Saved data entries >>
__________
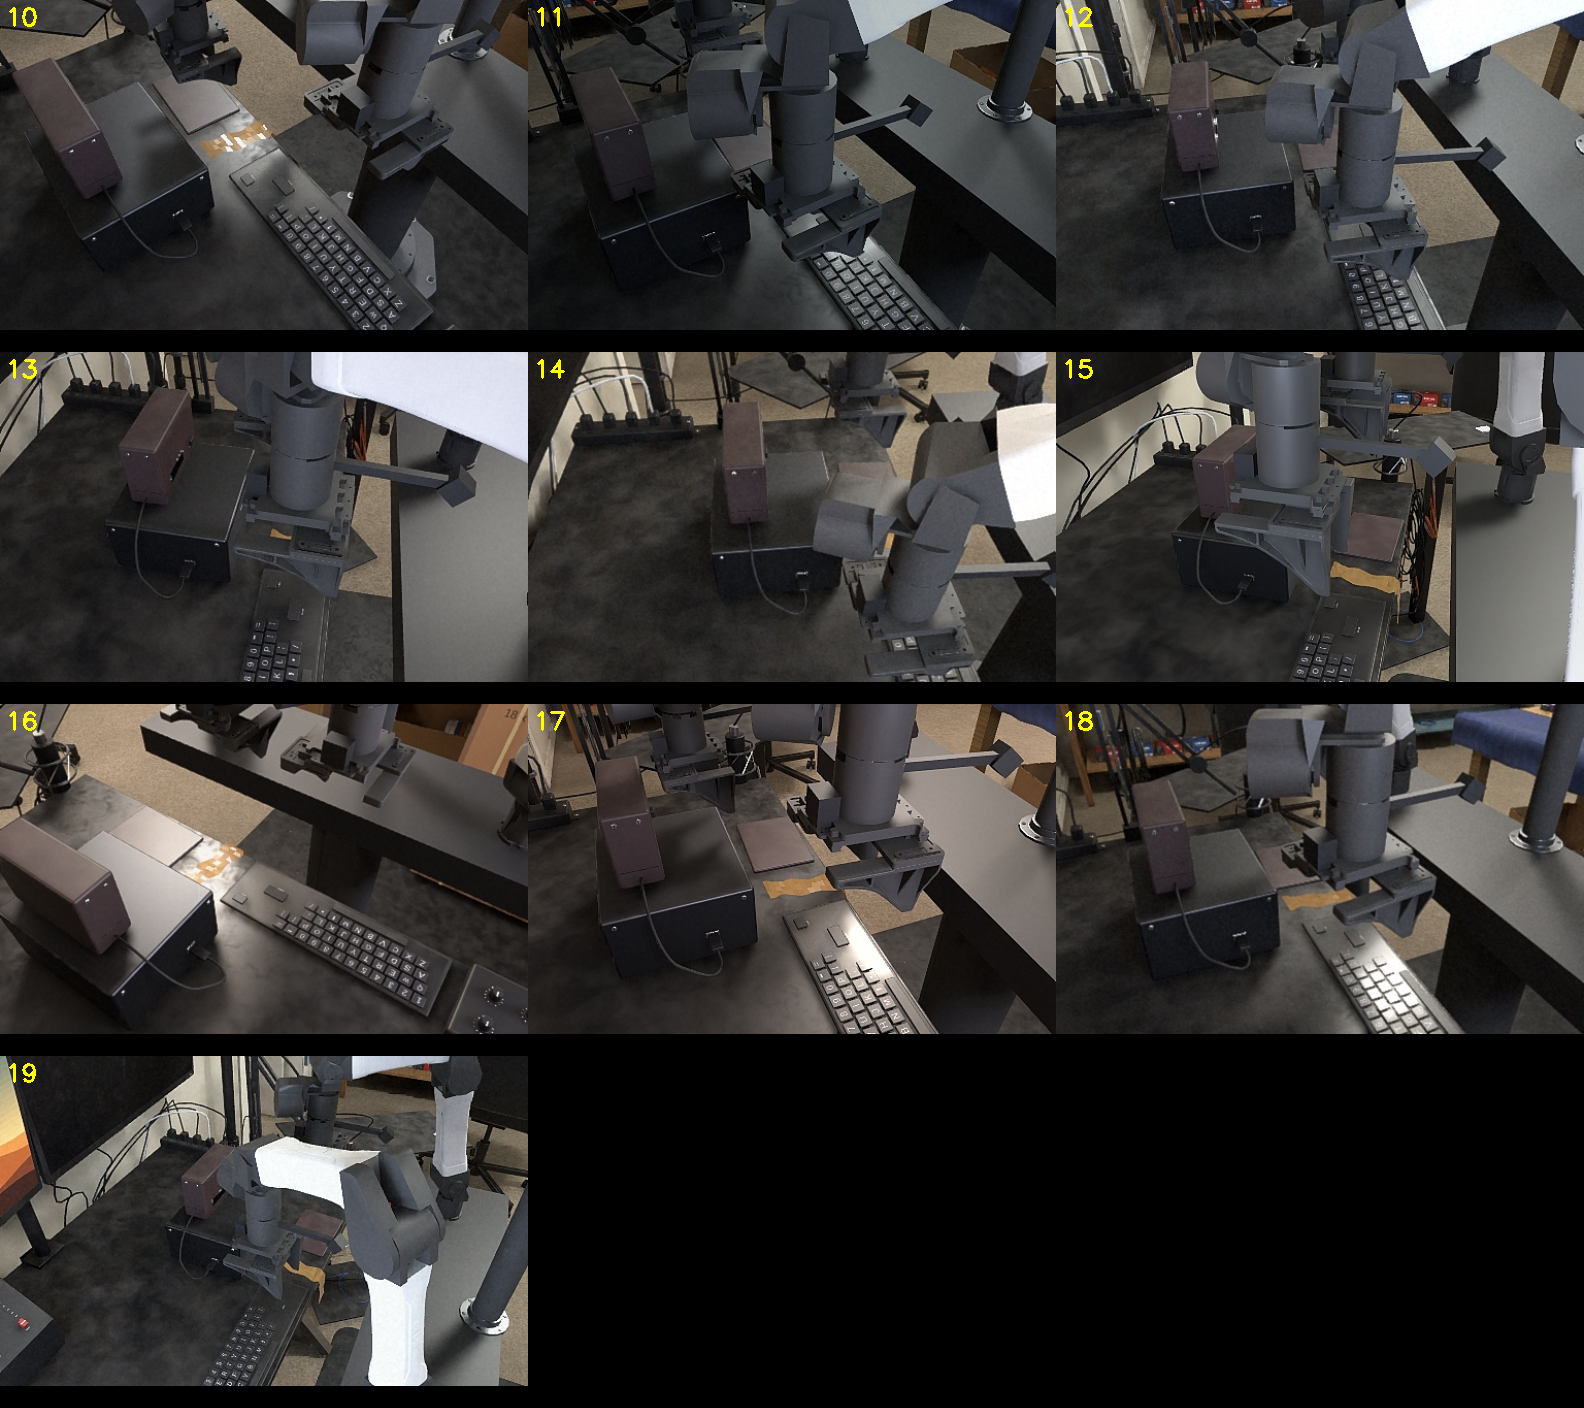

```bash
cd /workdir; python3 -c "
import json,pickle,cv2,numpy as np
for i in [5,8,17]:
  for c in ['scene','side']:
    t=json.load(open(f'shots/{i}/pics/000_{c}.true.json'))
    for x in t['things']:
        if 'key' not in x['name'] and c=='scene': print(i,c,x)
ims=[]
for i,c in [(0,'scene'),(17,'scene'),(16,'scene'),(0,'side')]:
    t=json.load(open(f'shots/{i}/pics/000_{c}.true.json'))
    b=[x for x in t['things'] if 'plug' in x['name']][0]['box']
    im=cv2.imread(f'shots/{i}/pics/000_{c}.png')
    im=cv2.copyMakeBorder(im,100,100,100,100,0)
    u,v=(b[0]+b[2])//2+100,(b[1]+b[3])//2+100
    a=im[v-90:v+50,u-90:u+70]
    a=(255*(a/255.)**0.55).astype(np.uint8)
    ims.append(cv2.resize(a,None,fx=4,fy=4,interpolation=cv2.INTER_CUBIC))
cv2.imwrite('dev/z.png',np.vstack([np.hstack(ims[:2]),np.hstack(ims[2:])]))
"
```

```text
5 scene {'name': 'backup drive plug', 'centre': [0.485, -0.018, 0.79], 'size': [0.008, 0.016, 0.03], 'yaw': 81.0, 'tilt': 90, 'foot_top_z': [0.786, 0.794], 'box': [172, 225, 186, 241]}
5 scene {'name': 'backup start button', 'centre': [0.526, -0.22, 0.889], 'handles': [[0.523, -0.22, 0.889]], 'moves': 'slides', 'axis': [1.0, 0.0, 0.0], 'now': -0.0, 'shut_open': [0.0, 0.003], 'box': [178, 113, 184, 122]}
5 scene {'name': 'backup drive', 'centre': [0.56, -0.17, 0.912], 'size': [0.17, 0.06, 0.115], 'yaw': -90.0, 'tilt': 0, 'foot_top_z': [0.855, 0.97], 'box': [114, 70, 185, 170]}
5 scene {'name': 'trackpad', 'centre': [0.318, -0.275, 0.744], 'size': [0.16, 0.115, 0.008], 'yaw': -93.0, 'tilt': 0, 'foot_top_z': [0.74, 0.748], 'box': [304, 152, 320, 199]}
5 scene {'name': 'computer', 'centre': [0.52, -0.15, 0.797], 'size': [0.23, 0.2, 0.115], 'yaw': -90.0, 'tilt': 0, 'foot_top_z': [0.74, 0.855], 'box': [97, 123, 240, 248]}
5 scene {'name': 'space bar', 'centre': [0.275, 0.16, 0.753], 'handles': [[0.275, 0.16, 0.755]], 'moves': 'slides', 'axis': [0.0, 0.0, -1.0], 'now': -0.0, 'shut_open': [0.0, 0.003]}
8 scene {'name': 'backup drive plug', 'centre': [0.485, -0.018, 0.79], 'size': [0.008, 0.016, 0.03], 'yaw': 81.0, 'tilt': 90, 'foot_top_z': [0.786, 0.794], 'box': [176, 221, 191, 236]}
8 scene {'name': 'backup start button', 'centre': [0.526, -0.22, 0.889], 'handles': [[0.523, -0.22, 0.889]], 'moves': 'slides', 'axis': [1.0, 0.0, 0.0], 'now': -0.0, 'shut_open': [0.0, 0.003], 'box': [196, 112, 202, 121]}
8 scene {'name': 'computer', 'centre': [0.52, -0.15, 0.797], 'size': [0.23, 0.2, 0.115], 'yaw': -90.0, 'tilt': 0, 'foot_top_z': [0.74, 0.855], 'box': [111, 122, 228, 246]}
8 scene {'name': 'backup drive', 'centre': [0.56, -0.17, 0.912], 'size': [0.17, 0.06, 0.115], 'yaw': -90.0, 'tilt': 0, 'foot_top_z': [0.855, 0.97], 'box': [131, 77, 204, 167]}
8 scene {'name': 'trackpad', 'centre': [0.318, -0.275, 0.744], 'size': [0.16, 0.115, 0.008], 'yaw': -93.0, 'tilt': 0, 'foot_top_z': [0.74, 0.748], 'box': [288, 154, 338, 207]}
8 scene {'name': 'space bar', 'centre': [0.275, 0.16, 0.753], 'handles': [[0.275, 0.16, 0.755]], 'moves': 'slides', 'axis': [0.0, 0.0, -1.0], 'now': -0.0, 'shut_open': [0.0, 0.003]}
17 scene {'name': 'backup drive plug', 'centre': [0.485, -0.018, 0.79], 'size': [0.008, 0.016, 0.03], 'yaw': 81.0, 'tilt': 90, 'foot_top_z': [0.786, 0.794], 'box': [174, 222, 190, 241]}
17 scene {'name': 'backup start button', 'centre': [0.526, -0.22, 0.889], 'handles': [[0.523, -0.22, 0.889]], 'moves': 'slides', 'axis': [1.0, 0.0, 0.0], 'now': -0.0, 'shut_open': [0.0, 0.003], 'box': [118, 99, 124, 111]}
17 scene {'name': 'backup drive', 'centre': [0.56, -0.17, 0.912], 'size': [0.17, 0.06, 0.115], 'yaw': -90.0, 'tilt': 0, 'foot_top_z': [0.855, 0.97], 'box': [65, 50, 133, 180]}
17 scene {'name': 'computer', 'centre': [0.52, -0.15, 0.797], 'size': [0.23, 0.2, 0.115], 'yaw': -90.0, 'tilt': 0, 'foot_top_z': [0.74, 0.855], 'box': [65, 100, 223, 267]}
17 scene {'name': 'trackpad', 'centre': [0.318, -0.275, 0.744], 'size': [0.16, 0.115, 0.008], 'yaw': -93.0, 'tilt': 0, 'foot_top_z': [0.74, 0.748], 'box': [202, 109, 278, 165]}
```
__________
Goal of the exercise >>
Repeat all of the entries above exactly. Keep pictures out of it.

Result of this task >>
```bash
cd /workdir; python3 -c "
import json,pickle,cv2,numpy as np
for i in [5,8,17]:
  for c in ['scene','side']:
    t=json.load(open(f'shots/{i}/pics/000_{c}.true.json'))
    for x in t['things']:
        if 'key' not in x['name'] and c=='scene': print(i,c,x)
ims=[]
for i,c in [(0,'scene'),(17,'scene'),(16,'scene'),(0,'side')]:
    t=json.load(open(f'shots/{i}/pics/000_{c}.true.json'))
    b=[x for x in t['things'] if 'plug' in x['name']][0]['box']
    im=cv2.imread(f'shots/{i}/pics/000_{c}.png')
    im=cv2.copyMakeBorder(im,100,100,100,100,0)
    u,v=(b[0]+b[2])//2+100,(b[1]+b[3])//2+100
    a=im[v-90:v+50,u-90:u+70]
    a=(255*(a/255.)**0.55).astype(np.uint8)
    ims.append(cv2.resize(a,None,fx=4,fy=4,interpolation=cv2.INTER_CUBIC))
cv2.imwrite('dev/z.png',np.vstack([np.hstack(ims[:2]),np.hstack(ims[2:])]))
"
```

```text
5 scene {'name': 'backup drive plug', 'centre': [0.485, -0.018, 0.79], 'size': [0.008, 0.016, 0.03], 'yaw': 81.0, 'tilt': 90, 'foot_top_z': [0.786, 0.794], 'box': [172, 225, 186, 241]}
5 scene {'name': 'backup start button', 'centre': [0.526, -0.22, 0.889], 'handles': [[0.523, -0.22, 0.889]], 'moves': 'slides', 'axis': [1.0, 0.0, 0.0], 'now': -0.0, 'shut_open': [0.0, 0.003], 'box': [178, 113, 184, 122]}
5 scene {'name': 'backup drive', 'centre': [0.56, -0.17, 0.912], 'size': [0.17, 0.06, 0.115], 'yaw': -90.0, 'tilt': 0, 'foot_top_z': [0.855, 0.97], 'box': [114, 70, 185, 170]}
5 scene {'name': 'trackpad', 'centre': [0.318, -0.275, 0.744], 'size': [0.16, 0.115, 0.008], 'yaw': -93.0, 'tilt': 0, 'foot_top_z': [0.74, 0.748], 'box': [304, 152, 320, 199]}
5 scene {'name': 'computer', 'centre': [0.52, -0.15, 0.797], 'size': [0.23, 0.2, 0.115], 'yaw': -90.0, 'tilt': 0, 'foot_top_z': [0.74, 0.855], 'box': [97, 123, 240, 248]}
5 scene {'name': 'space bar', 'centre': [0.275, 0.16, 0.753], 'handles': [[0.275, 0.16, 0.755]], 'moves': 'slides', 'axis': [0.0, 0.0, -1.0], 'now': -0.0, 'shut_open': [0.0, 0.003]}
8 scene {'name': 'backup drive plug', 'centre': [0.485, -0.018, 0.79], 'size': [0.008, 0.016, 0.03], 'yaw': 81.0, 'tilt': 90, 'foot_top_z': [0.786, 0.794], 'box': [176, 221, 191, 236]}
8 scene {'name': 'backup start button', 'centre': [0.526, -0.22, 0.889], 'handles': [[0.523, -0.22, 0.889]], 'moves': 'slides', 'axis': [1.0, 0.0, 0.0], 'now': -0.0, 'shut_open': [0.0, 0.003], 'box': [196, 112, 202, 121]}
8 scene {'name': 'computer', 'centre': [0.52, -0.15, 0.797], 'size': [0.23, 0.2, 0.115], 'yaw': -90.0, 'tilt': 0, 'foot_top_z': [0.74, 0.855], 'box': [111, 122, 228, 246]}
8 scene {'name': 'backup drive', 'centre': [0.56, -0.17, 0.912], 'size': [0.17, 0.06, 0.115], 'yaw': -90.0, 'tilt': 0, 'foot_top_z': [0.855, 0.97], 'box': [131, 77, 204, 167]}
8 scene {'name': 'trackpad', 'centre': [0.318, -0.275, 0.744], 'size': [0.16, 0.115, 0.008], 'yaw': -93.0, 'tilt': 0, 'foot_top_z': [0.74, 0.748], 'box': [288, 154, 338, 207]}
8 scene {'name': 'space bar', 'centre': [0.275, 0.16, 0.753], 'handles': [[0.275, 0.16, 0.755]], 'moves': 'slides', 'axis': [0.0, 0.0, -1.0], 'now': -0.0, 'shut_open': [0.0, 0.003]}
17 scene {'name': 'backup drive plug', 'centre': [0.485, -0.018, 0.79], 'size': [0.008, 0.016, 0.03], 'yaw': 81.0, 'tilt': 90, 'foot_top_z': [0.786, 0.794], 'box': [174, 222, 190, 241]}
17 scene {'name': 'backup start button', 'centre': [0.526, -0.22, 0.889], 'handles': [[0.523, -0.22, 0.889]], 'moves': 'slides', 'axis': [1.0, 0.0, 0.0], 'now': -0.0, 'shut_open': [0.0, 0.003], 'box': [118, 99, 124, 111]}
17 scene {'name': 'backup drive', 'centre': [0.56, -0.17, 0.912], 'size': [0.17, 0.06, 0.115], 'yaw': -90.0, 'tilt': 0, 'foot_top_z': [0.855, 0.97], 'box': [65, 50, 133, 180]}
17 scene {'name': 'computer', 'centre': [0.52, -0.15, 0.797], 'size': [0.23, 0.2, 0.115], 'yaw': -90.0, 'tilt': 0, 'foot_top_z': [0.74, 0.855], 'box': [65, 100, 223, 267]}
17 scene {'name': 'trackpad', 'centre': [0.318, -0.275, 0.744], 'size': [0.16, 0.115, 0.008], 'yaw': -93.0, 'tilt': 0, 'foot_top_z': [0.74, 0.748], 'box': [202, 109, 278, 165]}
```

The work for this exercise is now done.